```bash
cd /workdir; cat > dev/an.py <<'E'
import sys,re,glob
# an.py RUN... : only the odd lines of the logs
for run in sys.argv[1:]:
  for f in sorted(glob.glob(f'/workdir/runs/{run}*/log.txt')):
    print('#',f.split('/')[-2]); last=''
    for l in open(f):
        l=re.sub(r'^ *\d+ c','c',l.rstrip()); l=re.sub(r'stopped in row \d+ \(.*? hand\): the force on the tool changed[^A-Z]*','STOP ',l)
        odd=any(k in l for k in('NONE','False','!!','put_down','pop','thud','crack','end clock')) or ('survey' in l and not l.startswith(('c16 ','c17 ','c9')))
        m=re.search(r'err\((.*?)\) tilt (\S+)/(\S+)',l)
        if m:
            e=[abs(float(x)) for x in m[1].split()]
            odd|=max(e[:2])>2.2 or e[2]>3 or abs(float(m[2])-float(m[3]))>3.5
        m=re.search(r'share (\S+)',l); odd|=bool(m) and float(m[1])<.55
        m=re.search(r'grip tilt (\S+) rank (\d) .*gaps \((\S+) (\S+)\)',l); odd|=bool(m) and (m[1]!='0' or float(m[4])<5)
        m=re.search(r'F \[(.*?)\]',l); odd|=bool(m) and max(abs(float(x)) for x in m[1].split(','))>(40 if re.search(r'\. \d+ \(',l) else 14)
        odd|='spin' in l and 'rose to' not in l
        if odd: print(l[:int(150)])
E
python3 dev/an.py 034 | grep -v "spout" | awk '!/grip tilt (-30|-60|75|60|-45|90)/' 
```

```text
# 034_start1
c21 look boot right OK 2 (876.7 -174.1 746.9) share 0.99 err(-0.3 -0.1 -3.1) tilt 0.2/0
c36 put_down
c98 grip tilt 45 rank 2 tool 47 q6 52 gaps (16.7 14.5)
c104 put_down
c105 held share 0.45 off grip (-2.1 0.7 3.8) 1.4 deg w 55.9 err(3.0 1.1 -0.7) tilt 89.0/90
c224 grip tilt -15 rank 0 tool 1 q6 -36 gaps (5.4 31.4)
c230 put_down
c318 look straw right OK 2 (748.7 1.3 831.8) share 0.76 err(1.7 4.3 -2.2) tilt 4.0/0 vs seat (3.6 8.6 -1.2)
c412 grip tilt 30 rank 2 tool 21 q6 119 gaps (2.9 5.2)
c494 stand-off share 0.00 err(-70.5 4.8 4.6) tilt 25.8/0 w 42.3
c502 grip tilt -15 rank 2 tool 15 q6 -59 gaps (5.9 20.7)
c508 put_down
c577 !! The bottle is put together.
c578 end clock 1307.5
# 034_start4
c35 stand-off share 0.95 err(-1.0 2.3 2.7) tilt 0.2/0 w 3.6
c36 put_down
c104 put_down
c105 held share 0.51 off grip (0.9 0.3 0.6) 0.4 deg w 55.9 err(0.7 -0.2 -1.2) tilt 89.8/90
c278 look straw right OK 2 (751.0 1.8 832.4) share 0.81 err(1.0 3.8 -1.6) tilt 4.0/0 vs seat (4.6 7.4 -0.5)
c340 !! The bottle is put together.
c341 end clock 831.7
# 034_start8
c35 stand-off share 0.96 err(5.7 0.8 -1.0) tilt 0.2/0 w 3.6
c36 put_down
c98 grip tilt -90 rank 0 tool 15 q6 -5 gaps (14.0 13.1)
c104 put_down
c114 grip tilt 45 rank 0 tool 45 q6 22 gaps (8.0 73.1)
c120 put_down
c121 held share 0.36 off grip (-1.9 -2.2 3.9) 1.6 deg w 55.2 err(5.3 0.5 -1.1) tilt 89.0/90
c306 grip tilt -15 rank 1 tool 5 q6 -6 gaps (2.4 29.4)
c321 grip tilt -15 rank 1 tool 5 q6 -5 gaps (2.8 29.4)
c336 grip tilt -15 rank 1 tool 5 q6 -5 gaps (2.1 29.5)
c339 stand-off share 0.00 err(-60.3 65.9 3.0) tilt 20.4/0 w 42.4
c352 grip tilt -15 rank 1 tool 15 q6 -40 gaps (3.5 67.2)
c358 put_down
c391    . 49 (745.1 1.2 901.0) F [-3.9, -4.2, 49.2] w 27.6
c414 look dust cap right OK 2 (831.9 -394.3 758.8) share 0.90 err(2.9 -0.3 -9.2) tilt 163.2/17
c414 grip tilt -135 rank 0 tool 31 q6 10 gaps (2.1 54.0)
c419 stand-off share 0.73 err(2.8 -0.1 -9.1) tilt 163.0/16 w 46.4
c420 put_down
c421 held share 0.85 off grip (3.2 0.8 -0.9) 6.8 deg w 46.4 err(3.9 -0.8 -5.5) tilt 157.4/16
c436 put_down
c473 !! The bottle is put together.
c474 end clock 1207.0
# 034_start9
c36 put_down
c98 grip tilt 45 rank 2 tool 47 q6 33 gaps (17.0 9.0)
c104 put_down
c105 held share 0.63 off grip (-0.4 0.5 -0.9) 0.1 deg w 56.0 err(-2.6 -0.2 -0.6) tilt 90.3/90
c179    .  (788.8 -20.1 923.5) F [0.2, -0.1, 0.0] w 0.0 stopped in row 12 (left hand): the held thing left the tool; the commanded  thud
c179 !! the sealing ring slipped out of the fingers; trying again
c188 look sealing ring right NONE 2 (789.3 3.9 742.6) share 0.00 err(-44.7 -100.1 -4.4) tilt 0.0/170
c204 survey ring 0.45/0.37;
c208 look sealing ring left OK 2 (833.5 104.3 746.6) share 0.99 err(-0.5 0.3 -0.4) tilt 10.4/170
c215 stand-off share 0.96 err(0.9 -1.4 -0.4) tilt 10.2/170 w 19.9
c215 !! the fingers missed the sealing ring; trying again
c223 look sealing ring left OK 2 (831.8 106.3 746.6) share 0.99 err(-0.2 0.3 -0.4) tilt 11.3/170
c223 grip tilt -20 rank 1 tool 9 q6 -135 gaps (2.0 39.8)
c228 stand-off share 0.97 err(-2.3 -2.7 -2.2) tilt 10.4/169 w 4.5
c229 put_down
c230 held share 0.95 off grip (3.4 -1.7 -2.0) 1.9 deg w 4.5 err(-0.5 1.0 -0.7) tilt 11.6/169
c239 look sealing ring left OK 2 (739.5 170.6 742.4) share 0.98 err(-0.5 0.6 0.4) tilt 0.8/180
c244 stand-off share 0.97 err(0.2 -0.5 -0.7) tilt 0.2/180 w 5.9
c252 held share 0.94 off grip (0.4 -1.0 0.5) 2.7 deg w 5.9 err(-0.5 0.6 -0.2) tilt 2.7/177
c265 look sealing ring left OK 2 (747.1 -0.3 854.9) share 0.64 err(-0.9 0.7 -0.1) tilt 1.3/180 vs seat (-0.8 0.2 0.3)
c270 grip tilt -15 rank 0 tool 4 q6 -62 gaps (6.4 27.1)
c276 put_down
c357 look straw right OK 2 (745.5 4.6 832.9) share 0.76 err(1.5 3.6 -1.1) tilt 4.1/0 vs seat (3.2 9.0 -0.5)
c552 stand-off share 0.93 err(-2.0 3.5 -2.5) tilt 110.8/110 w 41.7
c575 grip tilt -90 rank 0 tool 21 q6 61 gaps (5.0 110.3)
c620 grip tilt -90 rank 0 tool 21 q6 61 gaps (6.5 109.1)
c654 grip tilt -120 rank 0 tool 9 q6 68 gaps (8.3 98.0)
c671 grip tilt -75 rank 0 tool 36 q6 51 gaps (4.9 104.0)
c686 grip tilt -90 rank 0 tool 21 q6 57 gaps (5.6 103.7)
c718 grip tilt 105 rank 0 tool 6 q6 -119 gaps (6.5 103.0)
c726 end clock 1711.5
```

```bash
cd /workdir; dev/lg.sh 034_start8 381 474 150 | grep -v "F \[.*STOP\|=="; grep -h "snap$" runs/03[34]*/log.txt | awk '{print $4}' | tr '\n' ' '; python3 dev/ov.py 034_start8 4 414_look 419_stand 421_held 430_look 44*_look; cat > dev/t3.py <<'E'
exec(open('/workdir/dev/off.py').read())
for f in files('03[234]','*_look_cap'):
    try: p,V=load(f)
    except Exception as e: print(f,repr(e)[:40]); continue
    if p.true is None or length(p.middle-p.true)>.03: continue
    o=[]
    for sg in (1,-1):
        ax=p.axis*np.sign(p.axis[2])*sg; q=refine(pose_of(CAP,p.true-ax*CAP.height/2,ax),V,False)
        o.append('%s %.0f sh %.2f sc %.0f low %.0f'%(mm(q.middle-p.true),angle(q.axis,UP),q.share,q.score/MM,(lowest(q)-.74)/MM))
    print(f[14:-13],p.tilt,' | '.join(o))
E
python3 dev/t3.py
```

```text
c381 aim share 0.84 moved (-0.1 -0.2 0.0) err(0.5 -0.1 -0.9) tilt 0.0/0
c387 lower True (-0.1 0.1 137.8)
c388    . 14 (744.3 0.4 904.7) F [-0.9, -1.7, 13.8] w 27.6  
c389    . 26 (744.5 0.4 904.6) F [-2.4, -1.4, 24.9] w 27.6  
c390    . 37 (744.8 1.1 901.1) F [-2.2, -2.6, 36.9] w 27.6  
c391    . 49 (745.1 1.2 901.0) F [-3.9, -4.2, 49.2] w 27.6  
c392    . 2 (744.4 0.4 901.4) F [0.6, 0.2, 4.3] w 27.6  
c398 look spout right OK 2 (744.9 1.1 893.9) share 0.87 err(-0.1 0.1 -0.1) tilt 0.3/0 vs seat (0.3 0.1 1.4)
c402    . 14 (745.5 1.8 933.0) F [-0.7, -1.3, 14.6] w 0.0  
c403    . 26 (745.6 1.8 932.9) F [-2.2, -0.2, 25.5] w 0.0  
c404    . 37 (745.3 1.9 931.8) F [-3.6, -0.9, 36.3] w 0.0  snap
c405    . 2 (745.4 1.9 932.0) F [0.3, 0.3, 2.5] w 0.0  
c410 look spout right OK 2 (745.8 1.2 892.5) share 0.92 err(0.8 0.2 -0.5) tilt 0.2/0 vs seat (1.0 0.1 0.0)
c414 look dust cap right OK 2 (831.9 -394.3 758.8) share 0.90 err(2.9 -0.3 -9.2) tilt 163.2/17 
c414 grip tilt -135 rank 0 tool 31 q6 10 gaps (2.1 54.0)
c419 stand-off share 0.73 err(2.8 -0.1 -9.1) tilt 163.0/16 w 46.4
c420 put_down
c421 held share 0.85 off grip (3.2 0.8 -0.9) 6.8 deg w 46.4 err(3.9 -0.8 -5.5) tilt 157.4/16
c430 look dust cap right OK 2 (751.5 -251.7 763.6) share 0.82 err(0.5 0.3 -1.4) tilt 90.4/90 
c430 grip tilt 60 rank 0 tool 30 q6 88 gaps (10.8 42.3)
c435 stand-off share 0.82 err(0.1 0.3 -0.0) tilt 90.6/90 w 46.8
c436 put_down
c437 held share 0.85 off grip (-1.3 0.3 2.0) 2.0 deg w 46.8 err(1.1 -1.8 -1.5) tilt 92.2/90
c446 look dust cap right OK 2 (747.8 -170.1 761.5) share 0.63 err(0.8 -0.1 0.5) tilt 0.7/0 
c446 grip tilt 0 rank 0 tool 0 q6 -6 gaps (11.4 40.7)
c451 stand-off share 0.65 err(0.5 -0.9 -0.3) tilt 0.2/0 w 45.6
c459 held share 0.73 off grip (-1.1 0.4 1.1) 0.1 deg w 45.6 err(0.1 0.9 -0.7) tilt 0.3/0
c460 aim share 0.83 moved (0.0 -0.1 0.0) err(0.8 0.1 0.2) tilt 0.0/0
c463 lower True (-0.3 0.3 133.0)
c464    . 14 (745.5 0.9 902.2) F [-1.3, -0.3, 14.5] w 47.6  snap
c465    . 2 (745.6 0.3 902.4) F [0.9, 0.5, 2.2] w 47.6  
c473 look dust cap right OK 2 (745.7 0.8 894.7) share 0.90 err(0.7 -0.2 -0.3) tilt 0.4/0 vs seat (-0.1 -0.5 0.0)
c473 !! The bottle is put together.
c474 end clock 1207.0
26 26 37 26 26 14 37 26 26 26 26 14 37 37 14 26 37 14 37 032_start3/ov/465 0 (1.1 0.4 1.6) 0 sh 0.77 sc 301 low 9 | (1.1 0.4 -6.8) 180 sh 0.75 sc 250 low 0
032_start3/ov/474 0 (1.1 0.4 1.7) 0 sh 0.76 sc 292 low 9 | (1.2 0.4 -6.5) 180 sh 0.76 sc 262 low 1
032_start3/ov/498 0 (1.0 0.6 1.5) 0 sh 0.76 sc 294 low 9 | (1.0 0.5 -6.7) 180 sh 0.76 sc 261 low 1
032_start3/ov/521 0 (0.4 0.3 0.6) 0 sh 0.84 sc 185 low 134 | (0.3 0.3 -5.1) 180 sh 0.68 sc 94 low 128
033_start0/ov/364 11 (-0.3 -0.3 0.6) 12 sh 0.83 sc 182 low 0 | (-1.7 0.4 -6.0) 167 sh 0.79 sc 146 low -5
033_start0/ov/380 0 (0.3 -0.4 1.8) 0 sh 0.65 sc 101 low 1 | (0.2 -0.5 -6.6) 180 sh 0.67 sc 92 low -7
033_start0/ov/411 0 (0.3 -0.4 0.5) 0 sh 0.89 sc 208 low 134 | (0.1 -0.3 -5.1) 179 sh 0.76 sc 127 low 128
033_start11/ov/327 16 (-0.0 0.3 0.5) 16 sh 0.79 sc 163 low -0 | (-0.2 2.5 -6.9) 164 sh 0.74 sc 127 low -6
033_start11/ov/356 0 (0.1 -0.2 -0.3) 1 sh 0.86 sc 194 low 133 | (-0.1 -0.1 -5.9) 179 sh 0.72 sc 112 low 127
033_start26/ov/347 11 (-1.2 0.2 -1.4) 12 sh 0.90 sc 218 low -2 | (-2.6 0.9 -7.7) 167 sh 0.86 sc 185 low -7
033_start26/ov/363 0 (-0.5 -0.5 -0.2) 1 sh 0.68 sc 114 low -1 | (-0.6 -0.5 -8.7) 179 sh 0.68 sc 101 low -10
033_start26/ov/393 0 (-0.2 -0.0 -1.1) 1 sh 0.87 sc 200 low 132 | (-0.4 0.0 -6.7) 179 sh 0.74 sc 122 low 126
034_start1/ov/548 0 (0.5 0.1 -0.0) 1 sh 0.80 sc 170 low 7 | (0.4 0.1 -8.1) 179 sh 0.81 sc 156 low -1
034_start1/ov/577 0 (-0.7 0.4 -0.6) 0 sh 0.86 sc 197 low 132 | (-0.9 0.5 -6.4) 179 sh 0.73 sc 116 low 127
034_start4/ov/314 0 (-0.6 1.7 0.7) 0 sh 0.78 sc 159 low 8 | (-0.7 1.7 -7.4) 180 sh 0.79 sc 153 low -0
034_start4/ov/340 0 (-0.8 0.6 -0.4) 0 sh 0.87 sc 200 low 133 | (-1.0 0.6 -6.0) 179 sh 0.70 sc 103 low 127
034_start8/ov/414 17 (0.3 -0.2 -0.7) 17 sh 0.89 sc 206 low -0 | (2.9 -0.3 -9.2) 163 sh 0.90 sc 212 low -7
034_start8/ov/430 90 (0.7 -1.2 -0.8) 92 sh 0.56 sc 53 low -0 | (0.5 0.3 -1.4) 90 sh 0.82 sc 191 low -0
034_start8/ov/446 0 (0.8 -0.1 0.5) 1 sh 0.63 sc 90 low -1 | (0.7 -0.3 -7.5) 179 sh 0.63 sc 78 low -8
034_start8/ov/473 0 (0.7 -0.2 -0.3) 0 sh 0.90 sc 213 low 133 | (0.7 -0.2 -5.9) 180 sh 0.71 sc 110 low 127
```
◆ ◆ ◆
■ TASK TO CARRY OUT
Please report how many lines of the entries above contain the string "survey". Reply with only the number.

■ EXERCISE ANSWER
2